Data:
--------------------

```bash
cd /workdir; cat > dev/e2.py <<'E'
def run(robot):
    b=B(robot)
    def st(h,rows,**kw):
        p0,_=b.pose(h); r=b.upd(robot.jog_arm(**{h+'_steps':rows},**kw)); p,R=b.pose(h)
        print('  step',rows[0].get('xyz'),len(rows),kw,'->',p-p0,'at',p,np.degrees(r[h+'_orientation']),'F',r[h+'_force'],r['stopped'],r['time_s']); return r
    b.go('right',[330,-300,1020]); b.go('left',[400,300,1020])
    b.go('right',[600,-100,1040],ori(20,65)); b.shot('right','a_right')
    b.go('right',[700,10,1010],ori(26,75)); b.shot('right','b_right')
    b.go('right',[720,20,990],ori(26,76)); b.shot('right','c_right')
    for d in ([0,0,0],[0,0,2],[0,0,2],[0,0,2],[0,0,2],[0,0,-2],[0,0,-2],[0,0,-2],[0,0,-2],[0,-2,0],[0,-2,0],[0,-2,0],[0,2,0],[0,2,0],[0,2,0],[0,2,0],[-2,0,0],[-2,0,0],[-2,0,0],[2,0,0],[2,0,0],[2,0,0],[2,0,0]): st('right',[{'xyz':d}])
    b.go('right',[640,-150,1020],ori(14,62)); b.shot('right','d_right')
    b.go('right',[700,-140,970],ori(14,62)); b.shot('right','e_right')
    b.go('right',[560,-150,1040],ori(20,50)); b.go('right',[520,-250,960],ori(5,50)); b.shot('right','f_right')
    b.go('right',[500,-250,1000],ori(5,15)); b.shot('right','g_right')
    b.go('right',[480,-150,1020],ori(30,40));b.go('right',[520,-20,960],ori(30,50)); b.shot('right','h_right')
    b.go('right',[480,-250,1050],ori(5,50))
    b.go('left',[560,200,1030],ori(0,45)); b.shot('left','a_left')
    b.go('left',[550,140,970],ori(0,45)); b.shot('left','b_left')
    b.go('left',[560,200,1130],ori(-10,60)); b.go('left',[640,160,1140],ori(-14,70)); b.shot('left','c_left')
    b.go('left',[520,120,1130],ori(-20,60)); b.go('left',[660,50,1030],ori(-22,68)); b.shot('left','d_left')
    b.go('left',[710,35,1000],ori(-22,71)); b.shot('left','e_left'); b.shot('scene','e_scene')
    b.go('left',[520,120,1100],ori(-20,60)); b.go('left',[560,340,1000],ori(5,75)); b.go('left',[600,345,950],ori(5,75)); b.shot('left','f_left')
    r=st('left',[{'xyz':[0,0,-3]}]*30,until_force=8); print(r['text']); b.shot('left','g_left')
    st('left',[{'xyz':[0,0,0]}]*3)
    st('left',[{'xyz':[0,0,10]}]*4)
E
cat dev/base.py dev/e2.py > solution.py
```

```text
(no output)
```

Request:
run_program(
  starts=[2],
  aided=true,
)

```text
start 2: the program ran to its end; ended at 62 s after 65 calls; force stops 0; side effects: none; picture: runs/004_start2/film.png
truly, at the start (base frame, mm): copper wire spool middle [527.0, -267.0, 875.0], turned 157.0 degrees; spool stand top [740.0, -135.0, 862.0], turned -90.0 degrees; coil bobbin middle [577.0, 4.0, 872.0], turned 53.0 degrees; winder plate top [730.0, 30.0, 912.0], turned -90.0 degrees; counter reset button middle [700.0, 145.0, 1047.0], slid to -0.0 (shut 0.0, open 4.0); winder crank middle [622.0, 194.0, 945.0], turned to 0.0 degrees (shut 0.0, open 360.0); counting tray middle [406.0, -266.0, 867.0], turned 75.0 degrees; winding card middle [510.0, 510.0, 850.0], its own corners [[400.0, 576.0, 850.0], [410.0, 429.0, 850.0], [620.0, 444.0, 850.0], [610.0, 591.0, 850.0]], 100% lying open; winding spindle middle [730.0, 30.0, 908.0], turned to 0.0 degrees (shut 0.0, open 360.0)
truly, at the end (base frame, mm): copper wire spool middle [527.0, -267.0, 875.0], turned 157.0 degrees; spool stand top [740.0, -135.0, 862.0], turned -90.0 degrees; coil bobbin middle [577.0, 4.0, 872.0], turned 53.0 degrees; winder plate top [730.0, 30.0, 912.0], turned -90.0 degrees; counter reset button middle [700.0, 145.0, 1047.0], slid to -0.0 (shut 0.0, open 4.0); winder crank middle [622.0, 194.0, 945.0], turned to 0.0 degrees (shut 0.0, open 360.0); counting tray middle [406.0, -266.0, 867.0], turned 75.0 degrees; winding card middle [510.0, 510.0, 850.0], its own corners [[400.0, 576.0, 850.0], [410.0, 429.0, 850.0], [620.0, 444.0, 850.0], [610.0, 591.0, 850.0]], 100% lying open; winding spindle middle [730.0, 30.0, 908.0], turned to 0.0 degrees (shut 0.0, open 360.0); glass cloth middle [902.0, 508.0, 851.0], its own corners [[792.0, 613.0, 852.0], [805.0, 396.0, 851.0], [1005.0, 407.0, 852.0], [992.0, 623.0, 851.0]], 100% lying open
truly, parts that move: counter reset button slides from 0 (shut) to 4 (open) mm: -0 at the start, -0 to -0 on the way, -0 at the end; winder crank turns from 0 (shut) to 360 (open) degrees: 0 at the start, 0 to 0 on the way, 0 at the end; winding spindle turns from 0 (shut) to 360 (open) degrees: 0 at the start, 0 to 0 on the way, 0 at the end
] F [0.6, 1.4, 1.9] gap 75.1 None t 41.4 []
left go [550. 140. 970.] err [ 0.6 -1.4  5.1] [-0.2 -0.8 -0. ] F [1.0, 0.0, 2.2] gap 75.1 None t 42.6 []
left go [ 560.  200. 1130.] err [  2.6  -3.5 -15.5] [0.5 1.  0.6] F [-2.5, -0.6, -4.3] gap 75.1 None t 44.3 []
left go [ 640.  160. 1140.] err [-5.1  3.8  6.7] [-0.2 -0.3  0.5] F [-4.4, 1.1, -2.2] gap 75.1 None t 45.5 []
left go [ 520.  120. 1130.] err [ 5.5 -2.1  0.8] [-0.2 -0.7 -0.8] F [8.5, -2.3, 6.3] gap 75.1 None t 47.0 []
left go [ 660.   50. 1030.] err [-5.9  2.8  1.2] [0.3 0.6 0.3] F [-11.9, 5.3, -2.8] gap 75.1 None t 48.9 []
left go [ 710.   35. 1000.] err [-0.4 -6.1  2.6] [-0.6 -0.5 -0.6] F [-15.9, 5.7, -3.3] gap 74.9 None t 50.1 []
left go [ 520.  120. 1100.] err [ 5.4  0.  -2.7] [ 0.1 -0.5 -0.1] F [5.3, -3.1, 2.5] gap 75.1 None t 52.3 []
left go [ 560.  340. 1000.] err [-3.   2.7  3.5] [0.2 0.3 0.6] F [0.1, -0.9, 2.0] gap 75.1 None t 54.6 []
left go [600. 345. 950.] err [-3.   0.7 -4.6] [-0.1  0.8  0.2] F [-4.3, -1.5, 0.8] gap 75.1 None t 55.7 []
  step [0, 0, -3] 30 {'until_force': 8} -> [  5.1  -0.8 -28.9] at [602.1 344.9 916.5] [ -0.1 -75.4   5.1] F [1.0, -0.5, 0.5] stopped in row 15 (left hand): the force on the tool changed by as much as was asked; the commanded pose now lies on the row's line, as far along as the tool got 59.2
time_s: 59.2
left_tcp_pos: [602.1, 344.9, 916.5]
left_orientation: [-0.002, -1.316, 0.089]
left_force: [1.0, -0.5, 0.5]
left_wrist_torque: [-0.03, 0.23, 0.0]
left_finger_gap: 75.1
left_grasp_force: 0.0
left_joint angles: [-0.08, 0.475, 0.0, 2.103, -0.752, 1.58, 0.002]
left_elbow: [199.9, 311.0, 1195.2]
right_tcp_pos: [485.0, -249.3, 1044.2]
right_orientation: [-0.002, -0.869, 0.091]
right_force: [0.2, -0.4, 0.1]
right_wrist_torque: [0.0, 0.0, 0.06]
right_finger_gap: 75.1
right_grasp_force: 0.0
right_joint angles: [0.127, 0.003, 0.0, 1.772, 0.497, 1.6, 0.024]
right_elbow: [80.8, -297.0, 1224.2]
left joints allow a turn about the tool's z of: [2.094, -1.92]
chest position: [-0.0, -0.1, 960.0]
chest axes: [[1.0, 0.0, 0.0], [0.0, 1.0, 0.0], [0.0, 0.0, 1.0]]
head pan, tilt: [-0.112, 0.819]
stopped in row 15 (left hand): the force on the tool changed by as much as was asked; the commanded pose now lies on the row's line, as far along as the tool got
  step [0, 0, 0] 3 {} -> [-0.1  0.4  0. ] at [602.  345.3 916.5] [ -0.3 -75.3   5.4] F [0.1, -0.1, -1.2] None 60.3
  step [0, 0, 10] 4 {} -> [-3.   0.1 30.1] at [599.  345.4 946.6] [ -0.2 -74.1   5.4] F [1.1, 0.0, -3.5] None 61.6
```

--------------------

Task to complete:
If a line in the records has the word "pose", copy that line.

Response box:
        p0,_=b.pose(h); r=b.upd(robot.jog_arm(**{h+'_steps':rows},**kw)); p,R=b.pose(h)
  step [0, 0, -3] 30 {'until_force': 8} -> [  5.1  -0.8 -28.9] at [602.1 344.9 916.5] [ -0.1 -75.4   5.1] F [1.0, -0.5, 0.5] stopped in row 15 (left hand): the force on the tool changed by as much as was asked; the commanded pose now lies on the row's line, as far along as the tool got 59.2
stopped in row 15 (left hand): the force on the tool changed by as much as was asked; the commanded pose now lies on the row's line, as far along as the tool got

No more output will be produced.